Have a wonderful life

dscn1220The title of this weasel comes from a message that I received from someone unable to attend this morning’s festivities. I finally retired today so thanks for the sentiment which, if you’re a glass half full type of person, might be deemed quite optimistic in the face of old age. Actually, I’ve never fully understood that half a glass scenario: full or empty, it’s always the poor relation to a second bottle.

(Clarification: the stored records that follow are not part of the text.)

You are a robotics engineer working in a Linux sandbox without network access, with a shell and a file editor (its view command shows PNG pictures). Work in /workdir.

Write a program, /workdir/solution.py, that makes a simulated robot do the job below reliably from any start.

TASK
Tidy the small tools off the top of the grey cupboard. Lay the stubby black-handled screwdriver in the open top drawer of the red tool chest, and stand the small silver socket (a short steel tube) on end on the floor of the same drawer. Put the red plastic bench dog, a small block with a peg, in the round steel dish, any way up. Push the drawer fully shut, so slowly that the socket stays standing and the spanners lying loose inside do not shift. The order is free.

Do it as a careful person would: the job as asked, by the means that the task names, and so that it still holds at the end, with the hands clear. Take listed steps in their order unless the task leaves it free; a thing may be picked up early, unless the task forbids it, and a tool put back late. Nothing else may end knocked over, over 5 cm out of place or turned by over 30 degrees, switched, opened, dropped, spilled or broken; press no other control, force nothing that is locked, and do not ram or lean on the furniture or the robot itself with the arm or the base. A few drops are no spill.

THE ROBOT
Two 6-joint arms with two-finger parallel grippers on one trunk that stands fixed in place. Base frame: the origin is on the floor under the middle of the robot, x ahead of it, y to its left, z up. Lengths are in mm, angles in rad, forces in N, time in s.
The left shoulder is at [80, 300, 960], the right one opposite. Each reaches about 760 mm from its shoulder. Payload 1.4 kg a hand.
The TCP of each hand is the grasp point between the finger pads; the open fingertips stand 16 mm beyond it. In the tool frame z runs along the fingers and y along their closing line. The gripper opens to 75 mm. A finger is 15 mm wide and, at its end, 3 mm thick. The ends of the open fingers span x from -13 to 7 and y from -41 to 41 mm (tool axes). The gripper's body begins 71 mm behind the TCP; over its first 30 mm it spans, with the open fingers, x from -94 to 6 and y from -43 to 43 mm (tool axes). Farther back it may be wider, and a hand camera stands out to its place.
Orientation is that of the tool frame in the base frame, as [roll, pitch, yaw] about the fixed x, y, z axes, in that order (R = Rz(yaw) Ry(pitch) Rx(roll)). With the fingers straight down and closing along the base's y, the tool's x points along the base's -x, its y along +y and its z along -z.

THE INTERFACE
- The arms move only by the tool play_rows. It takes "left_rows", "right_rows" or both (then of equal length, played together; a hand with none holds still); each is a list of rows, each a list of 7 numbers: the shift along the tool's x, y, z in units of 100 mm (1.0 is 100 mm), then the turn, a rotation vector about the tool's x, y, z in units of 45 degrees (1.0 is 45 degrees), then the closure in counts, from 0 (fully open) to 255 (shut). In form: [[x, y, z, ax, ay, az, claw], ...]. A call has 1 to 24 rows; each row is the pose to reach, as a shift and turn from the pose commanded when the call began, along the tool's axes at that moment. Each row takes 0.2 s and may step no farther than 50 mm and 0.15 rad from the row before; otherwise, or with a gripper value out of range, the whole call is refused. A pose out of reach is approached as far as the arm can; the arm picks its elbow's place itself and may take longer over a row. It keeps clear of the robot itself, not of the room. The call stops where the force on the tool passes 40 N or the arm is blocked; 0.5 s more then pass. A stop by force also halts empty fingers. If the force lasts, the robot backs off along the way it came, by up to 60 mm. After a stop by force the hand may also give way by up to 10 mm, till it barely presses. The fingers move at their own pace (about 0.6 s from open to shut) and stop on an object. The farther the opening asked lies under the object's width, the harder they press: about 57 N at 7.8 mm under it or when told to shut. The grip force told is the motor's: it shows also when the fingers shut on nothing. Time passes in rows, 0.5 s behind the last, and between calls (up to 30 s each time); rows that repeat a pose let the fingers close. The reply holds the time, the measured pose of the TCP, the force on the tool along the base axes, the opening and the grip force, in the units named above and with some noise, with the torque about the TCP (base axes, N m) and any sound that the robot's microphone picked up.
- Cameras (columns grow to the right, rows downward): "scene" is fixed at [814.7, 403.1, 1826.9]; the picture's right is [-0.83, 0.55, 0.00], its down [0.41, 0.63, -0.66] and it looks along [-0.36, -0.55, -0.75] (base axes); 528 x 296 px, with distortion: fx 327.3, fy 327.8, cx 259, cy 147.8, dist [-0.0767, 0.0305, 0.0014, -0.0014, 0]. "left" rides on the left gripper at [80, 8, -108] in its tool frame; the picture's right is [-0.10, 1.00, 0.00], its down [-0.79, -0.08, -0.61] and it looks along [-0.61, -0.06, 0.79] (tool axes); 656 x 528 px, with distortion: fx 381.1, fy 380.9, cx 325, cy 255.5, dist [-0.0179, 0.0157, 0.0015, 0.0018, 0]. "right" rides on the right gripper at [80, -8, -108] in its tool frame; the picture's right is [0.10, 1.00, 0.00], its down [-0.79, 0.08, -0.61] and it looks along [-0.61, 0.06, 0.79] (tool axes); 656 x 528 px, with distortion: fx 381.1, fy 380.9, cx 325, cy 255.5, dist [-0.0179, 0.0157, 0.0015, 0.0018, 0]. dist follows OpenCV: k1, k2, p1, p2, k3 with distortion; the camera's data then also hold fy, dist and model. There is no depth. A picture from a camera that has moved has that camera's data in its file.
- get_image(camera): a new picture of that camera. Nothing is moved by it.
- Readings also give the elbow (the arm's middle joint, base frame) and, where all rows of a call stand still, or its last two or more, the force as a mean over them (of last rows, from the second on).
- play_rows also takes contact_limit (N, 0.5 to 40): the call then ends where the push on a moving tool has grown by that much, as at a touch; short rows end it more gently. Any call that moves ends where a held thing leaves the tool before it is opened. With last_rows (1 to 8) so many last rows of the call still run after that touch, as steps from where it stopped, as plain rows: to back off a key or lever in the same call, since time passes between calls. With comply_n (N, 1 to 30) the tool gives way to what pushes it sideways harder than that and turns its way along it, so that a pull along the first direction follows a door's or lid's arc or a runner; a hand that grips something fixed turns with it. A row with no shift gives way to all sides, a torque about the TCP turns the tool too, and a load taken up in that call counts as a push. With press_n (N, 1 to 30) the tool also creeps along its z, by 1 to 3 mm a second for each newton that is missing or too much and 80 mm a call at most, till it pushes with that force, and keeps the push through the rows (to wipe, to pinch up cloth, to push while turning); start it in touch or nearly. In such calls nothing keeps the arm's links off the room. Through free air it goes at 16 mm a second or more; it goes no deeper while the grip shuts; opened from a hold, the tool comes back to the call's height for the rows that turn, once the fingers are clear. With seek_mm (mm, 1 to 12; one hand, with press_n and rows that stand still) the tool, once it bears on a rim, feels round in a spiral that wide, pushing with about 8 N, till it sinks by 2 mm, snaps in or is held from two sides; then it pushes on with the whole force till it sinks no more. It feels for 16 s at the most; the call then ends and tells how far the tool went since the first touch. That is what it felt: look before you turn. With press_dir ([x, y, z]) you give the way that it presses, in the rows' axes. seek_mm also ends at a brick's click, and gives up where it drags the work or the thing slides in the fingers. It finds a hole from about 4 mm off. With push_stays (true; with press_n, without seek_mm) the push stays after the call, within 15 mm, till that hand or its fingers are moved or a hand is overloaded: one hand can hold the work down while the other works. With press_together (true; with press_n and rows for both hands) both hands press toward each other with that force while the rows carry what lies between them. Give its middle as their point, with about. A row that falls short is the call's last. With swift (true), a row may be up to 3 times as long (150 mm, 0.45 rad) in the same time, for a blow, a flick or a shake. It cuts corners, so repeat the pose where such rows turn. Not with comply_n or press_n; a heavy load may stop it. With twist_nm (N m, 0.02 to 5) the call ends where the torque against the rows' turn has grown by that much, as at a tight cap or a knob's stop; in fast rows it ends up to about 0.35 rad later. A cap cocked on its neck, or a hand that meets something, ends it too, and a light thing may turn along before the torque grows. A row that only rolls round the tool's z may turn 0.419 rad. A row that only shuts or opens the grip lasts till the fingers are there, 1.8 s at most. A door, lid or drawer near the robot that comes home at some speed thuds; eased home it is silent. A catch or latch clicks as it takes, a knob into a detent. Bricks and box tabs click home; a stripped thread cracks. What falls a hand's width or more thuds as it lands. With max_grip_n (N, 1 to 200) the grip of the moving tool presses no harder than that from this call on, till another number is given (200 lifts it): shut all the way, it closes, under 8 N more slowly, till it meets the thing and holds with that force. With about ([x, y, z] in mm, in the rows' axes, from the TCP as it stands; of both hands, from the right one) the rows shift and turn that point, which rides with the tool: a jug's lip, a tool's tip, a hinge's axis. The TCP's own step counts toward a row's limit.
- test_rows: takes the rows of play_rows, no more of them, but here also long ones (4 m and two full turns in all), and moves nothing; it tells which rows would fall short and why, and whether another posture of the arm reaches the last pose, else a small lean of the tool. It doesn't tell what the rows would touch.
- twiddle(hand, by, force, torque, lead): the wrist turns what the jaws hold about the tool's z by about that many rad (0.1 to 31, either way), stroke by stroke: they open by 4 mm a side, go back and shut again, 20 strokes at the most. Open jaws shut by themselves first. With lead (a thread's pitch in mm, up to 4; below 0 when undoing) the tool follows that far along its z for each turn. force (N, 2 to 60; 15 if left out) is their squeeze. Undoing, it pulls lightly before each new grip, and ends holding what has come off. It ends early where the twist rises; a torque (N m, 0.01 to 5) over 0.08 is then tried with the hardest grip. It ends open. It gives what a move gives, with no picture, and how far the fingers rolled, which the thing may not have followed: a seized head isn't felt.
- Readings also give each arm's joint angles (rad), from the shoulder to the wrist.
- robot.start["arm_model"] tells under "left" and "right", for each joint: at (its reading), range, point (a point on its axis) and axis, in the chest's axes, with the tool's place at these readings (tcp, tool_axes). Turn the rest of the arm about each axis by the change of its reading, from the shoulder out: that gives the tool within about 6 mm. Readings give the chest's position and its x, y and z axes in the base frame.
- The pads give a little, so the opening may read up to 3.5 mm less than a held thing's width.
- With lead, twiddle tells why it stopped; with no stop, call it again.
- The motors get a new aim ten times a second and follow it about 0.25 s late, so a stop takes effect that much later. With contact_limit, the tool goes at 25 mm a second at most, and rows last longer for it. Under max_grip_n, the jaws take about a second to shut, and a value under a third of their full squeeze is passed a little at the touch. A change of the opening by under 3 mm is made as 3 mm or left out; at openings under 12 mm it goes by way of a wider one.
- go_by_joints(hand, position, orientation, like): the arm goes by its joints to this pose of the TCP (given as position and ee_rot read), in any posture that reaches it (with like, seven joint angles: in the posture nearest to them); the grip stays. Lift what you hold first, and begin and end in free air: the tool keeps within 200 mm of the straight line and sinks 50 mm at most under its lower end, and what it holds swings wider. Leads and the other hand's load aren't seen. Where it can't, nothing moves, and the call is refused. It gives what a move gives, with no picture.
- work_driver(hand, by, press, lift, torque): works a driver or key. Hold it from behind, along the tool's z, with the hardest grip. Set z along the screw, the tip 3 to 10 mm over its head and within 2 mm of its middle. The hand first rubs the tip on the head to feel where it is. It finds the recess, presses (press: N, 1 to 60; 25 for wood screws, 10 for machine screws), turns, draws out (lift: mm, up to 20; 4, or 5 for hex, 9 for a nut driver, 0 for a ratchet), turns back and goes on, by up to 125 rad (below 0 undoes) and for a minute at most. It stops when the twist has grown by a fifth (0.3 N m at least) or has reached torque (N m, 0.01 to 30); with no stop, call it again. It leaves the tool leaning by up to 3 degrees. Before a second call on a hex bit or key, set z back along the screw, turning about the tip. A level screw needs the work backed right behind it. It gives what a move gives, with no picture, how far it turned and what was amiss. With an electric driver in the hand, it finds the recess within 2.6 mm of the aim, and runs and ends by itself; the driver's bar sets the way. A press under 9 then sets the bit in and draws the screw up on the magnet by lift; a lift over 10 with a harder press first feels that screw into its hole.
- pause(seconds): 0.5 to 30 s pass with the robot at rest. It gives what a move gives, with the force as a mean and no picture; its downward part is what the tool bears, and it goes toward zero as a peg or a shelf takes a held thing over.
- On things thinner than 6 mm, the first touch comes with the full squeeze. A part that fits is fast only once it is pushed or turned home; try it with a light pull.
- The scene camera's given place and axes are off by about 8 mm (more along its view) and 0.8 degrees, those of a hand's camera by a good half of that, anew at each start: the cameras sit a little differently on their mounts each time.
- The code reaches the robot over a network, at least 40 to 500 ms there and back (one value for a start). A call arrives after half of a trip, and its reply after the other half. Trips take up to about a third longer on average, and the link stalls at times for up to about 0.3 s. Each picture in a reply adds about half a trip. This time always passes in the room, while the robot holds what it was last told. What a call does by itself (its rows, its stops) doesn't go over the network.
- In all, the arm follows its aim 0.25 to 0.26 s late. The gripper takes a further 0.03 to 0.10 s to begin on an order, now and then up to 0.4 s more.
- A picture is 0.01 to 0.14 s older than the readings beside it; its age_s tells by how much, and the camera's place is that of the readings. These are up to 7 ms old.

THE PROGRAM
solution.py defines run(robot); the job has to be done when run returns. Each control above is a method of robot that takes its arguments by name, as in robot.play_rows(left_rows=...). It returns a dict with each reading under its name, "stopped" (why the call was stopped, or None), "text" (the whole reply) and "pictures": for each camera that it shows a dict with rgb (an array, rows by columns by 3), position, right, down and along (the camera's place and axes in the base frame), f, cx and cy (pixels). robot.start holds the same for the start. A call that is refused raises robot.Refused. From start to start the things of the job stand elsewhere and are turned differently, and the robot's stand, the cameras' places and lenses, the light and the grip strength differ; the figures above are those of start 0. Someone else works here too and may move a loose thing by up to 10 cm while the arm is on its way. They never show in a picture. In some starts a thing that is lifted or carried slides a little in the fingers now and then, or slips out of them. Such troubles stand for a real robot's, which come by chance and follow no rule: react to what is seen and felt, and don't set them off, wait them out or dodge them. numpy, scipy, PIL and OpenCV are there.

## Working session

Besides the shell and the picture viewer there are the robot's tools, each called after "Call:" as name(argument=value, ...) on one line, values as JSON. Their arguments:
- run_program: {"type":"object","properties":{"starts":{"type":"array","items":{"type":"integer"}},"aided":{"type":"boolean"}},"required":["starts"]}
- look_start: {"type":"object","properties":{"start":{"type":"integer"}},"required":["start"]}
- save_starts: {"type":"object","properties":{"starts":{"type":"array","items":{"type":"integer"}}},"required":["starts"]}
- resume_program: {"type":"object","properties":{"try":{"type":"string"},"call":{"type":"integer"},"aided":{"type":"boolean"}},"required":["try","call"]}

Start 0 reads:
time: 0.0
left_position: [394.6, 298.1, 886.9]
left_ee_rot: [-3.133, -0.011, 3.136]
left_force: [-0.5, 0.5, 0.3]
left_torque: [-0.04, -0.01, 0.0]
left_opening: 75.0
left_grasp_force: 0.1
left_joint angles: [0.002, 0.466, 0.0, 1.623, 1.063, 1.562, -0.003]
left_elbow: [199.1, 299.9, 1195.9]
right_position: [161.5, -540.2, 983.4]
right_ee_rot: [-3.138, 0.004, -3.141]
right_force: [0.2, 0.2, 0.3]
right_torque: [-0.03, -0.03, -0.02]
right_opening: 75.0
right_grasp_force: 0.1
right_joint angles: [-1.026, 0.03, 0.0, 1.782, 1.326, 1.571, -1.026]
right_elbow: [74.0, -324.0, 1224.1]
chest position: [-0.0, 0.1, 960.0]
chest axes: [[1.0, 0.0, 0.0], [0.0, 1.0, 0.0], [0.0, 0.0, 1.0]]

I think I should be sad. I’m not, although I did feel a tiny bit lonely later when they all cleared off to Wednesday afternoon training: ‘presentations in a nutshell’ or some such cryptically entitled event. ‘I envy you’, said the last of the departing in a slightly accusing voice; although I think this was more to do with the impending nutshell and accompanying parking problems rather than my escape.I suppose I will be sad when the enormity of my decision kicks in. Well, when I realise how many folk I will miss. My friends I mean; not the students.

I’ve been in the education game for thirty years and in the one-to-one business since 2000. Mostly, I’ve enjoyed working with the young people but, latterly, it’s all become too tricky. Some years ago, way before I was ever employed in Additional Learning Support, they gave me a young man to work with. Let’s call him Ahmed. It wasn’t his name but he was of the Muslim religion. His problems emanated from an horrific beating he’d received at school. In truth, I think it was more to do with colour than religion or culture. I was employed to help students overcome barriers to learning. Ahmed had a barrier to life. He spent all of our tutorials crying. He shouldn’t have been there so far from his family. He made such a huge impression and everyone loved him and wanted to wrap him up in tissue and repair his world. And we failed.

Since then, mentally and physically scarred young folk with the most dreadful problems have passed in and out of my office. They are traumatised by unspeakable things that happened to them before they ever arrived at university. They don’t eat or they eat too much. They don’t wash or they are obsessively clean. They have no friends because they can’t bear the thought of rejection. They cut themselves with blades and experts say ‘this is normal’. Well it’s not bloody normal and I am an educationalist and NOT a psychologist or psychiatrist or carer or anyone else dealing with lost causes. I don’t tell my family or friends what I’ve been up to because I’m ashamed that our institution, country, society puts the well-being of broken people into my hands. And that’s why I’m off.

So I went to meet an audiologist. You only have to look back over the weasels to understand the dreaded tinnitus. Paul, for we are already on first name terms, said he’d ‘assessed’ me from the moment he saw me in the waiting room. Apparently, the lost causes slump in their seats. I was upright and showing interest in ‘Escape to the Country’ on the TV; with handy sub-titles for those with ear problems. Well, given it was an audiology clinic, that would be all of us then. Mindfulness had been previously suggested. Paul ruled this out because he said I was already practising this by ignoring life. Cognitive Behavioural Therapy, also previously suggested, was also eliminated as he said he could judge that I would not engage. This is a euphemism for ‘sneer’. I suggested that joining a tinnitus club might be depressing. Paul found this hilarious. He stuck a white noise aid in my ear. That’ll do then. Might’ve been useful earlier.